Pareja plays David, whose longtime pal Javi (Botet) is in an accident that renders him paralyzed from the waist down.  After Javi is released from the hospital David volunteers to be his caretaker, with David’s secluded riverfront house becoming Javi’s new home.

The placid surroundings—trees, running water, sunlight that bathes the interiors in beatific shafts of brightness—serve as an ironic counterpoint to the gradual descent into madness that overtakes both characters.  In short order Javi grows quite depressed and the able-bodied David quite dissatisfied.  Not even the addition of Ava, a comely nurse, does much to liven things up.
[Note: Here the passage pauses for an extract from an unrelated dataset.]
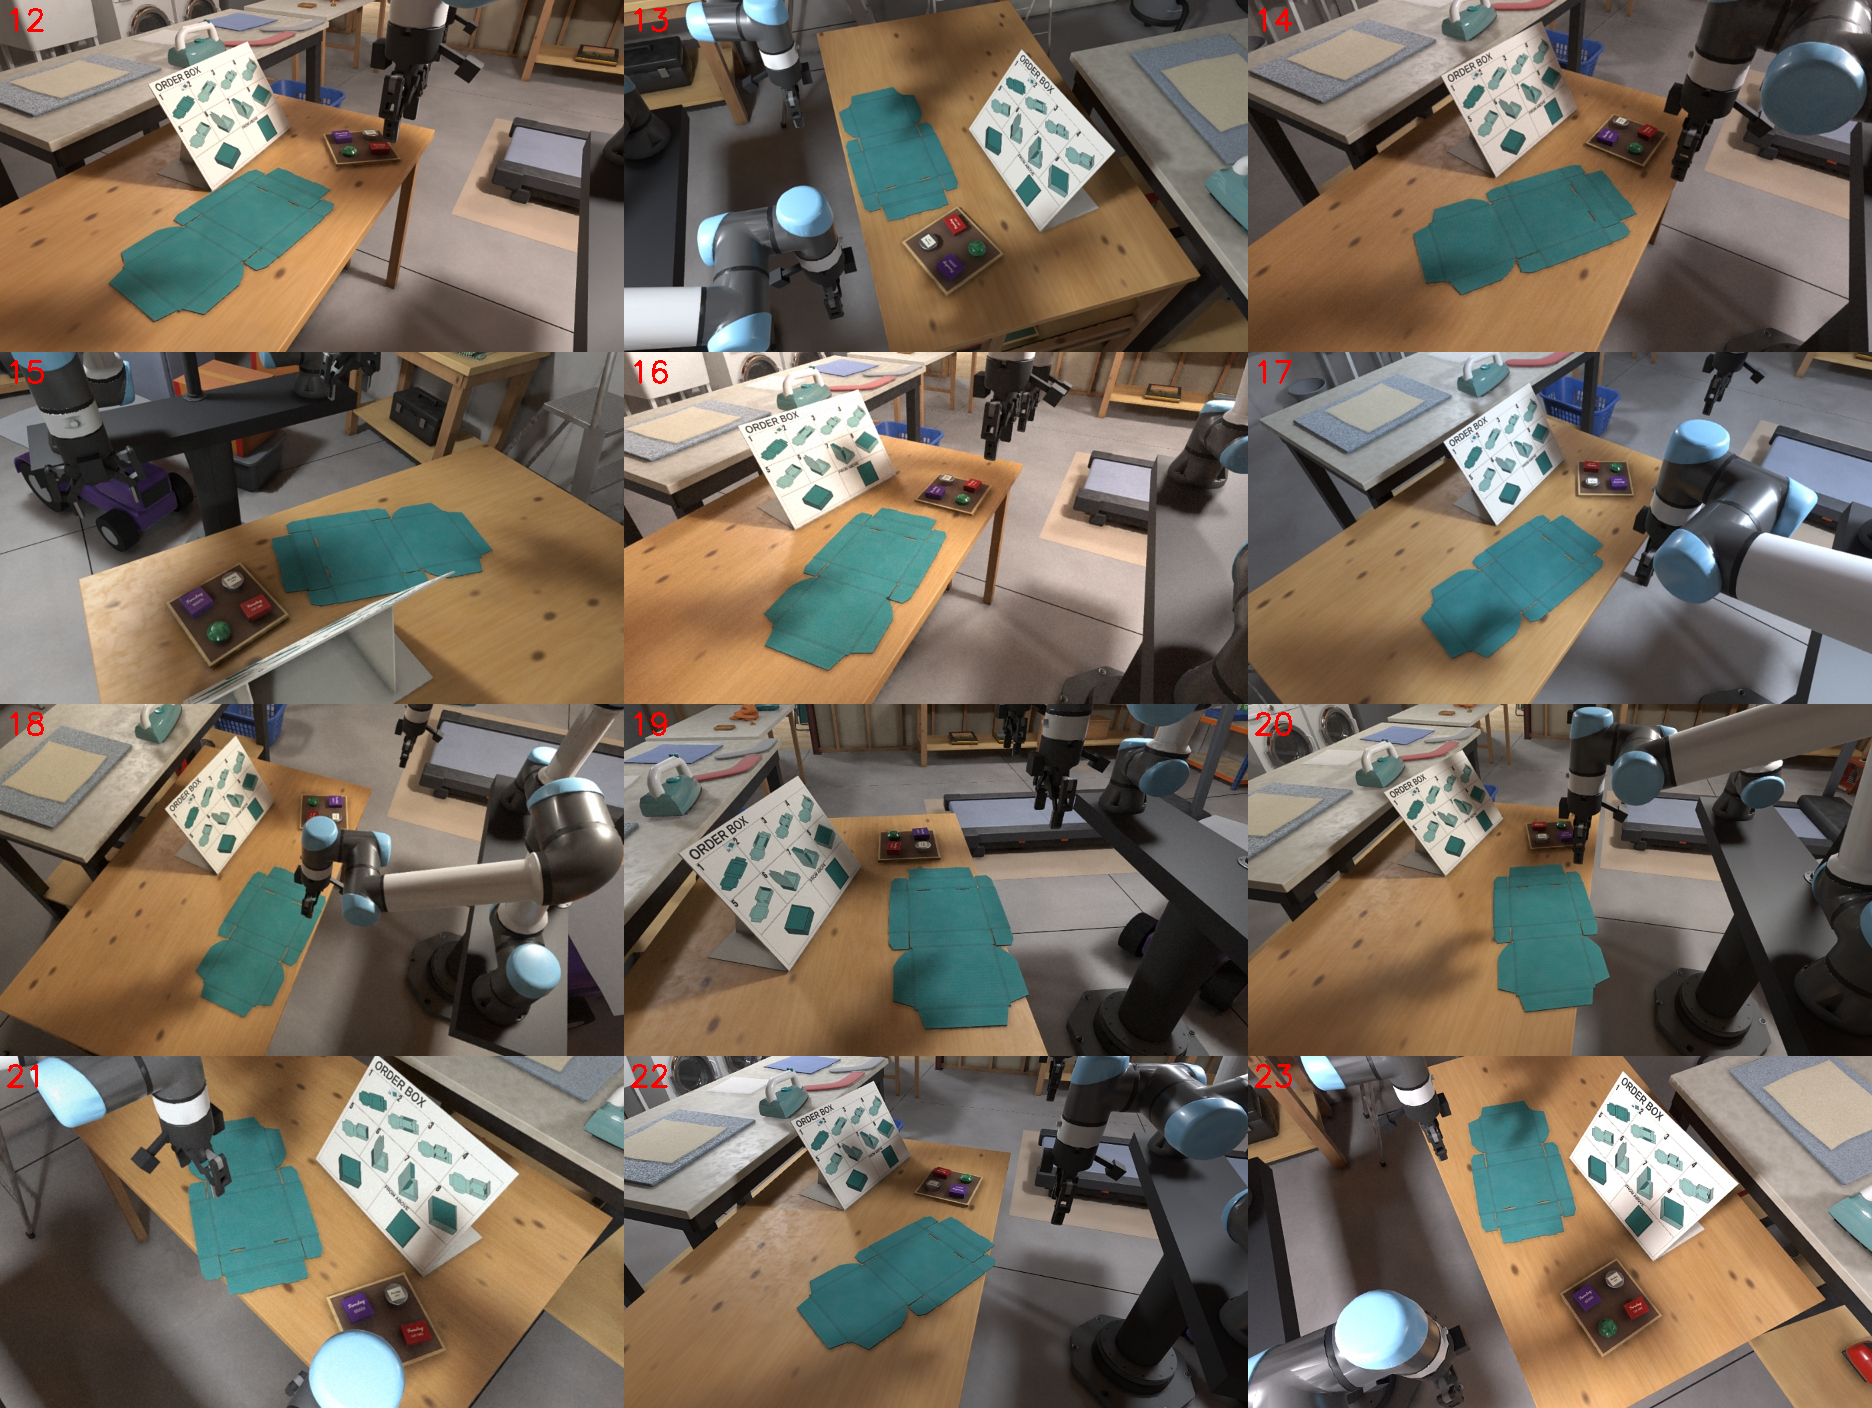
But then things literally turn dark with the onset of winter.  Snow blankets the countryside and the interiors grow increasingly stark and shadowy.  Paranoia sets in as David comes to believe that Javi is trying to poison him, and conceals a video camera to record his pal’s doings.  It seems Javi knows a dark secret about David that involves a suspicious killing, and the latter grows increasingly abusive, making a dangerous situation even more so.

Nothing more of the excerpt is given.